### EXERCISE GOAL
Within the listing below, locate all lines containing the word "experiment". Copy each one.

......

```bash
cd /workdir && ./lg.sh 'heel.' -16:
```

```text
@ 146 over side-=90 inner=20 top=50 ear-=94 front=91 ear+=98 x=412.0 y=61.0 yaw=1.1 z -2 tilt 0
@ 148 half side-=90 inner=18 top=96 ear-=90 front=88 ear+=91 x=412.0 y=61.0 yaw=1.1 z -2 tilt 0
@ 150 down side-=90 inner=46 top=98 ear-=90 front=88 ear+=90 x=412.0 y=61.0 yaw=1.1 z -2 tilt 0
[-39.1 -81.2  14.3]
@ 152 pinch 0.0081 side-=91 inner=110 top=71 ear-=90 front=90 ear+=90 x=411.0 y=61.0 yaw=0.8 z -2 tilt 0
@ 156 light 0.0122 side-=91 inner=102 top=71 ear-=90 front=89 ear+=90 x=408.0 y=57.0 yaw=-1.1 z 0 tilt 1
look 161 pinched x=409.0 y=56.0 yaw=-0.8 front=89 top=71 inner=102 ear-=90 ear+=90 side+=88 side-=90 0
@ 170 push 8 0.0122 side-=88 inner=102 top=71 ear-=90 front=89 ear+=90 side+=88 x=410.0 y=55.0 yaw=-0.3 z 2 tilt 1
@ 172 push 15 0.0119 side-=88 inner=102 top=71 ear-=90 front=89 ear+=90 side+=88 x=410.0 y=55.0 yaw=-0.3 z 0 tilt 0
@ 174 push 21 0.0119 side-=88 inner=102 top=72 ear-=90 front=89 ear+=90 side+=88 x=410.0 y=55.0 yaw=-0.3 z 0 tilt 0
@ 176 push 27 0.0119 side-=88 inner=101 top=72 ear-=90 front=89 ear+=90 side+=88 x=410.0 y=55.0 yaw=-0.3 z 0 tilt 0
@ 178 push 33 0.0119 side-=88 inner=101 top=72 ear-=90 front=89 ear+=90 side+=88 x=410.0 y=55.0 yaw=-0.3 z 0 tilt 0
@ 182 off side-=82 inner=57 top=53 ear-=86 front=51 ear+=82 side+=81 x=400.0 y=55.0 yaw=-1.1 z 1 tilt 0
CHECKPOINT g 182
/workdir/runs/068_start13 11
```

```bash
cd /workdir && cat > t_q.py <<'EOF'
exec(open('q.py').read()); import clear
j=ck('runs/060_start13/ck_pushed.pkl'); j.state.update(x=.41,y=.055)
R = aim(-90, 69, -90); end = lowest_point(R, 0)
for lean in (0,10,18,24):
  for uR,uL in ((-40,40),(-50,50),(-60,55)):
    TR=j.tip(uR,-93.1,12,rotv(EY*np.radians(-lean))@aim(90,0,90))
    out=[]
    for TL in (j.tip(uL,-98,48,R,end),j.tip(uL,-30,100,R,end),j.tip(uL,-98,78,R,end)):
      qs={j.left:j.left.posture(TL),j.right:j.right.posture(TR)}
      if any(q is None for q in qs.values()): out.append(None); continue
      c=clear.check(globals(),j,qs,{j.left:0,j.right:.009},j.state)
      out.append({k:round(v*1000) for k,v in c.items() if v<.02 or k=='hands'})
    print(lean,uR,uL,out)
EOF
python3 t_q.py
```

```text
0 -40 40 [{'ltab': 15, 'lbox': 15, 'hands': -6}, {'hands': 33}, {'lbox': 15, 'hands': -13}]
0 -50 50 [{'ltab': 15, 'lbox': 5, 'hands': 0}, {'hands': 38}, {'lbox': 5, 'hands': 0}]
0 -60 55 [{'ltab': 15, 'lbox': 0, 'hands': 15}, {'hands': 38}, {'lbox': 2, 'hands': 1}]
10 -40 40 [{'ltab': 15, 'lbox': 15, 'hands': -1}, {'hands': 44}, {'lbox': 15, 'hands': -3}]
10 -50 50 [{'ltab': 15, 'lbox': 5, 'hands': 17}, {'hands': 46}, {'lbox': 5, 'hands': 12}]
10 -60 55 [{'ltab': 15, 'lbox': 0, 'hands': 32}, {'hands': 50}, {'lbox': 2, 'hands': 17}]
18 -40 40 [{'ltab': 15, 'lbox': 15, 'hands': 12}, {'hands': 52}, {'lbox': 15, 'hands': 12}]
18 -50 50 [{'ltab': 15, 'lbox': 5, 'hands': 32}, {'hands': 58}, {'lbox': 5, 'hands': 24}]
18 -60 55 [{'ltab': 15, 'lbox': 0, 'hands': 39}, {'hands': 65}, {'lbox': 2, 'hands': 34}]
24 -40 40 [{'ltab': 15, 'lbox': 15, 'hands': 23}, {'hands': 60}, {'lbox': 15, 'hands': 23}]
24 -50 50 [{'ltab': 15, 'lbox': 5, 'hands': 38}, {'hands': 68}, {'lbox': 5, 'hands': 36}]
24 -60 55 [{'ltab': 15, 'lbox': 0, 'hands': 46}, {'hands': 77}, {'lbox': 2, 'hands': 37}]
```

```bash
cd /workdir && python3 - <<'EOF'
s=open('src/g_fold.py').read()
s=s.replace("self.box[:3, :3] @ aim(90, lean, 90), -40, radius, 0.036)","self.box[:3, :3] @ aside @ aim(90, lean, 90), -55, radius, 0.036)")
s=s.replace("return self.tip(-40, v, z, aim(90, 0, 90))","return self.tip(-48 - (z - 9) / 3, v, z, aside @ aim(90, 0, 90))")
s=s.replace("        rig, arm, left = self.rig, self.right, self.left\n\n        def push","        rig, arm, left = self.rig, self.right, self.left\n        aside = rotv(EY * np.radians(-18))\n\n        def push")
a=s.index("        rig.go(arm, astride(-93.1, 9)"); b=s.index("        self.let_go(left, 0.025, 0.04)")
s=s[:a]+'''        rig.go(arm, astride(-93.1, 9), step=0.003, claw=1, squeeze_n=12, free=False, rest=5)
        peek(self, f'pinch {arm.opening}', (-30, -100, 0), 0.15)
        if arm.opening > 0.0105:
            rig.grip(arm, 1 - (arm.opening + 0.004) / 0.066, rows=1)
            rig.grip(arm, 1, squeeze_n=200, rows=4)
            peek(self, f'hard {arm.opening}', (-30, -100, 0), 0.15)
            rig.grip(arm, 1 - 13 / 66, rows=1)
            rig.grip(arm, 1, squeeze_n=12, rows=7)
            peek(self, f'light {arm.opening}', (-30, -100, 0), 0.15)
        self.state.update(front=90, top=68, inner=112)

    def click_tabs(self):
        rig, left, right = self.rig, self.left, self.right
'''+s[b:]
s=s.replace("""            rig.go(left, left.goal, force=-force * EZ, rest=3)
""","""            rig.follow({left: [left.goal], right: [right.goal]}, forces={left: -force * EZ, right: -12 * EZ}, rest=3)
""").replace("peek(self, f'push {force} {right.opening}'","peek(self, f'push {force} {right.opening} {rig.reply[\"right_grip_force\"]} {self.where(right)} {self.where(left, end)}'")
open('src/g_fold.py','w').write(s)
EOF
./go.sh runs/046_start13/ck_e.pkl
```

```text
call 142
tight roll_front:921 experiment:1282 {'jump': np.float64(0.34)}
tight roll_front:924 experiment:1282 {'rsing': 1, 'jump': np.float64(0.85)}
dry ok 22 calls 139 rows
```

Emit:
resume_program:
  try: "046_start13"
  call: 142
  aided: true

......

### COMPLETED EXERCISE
tight roll_front:921 experiment:1282 {'jump': np.float64(0.34)}
tight roll_front:924 experiment:1282 {'rsing': 1, 'jump': np.float64(0.85)}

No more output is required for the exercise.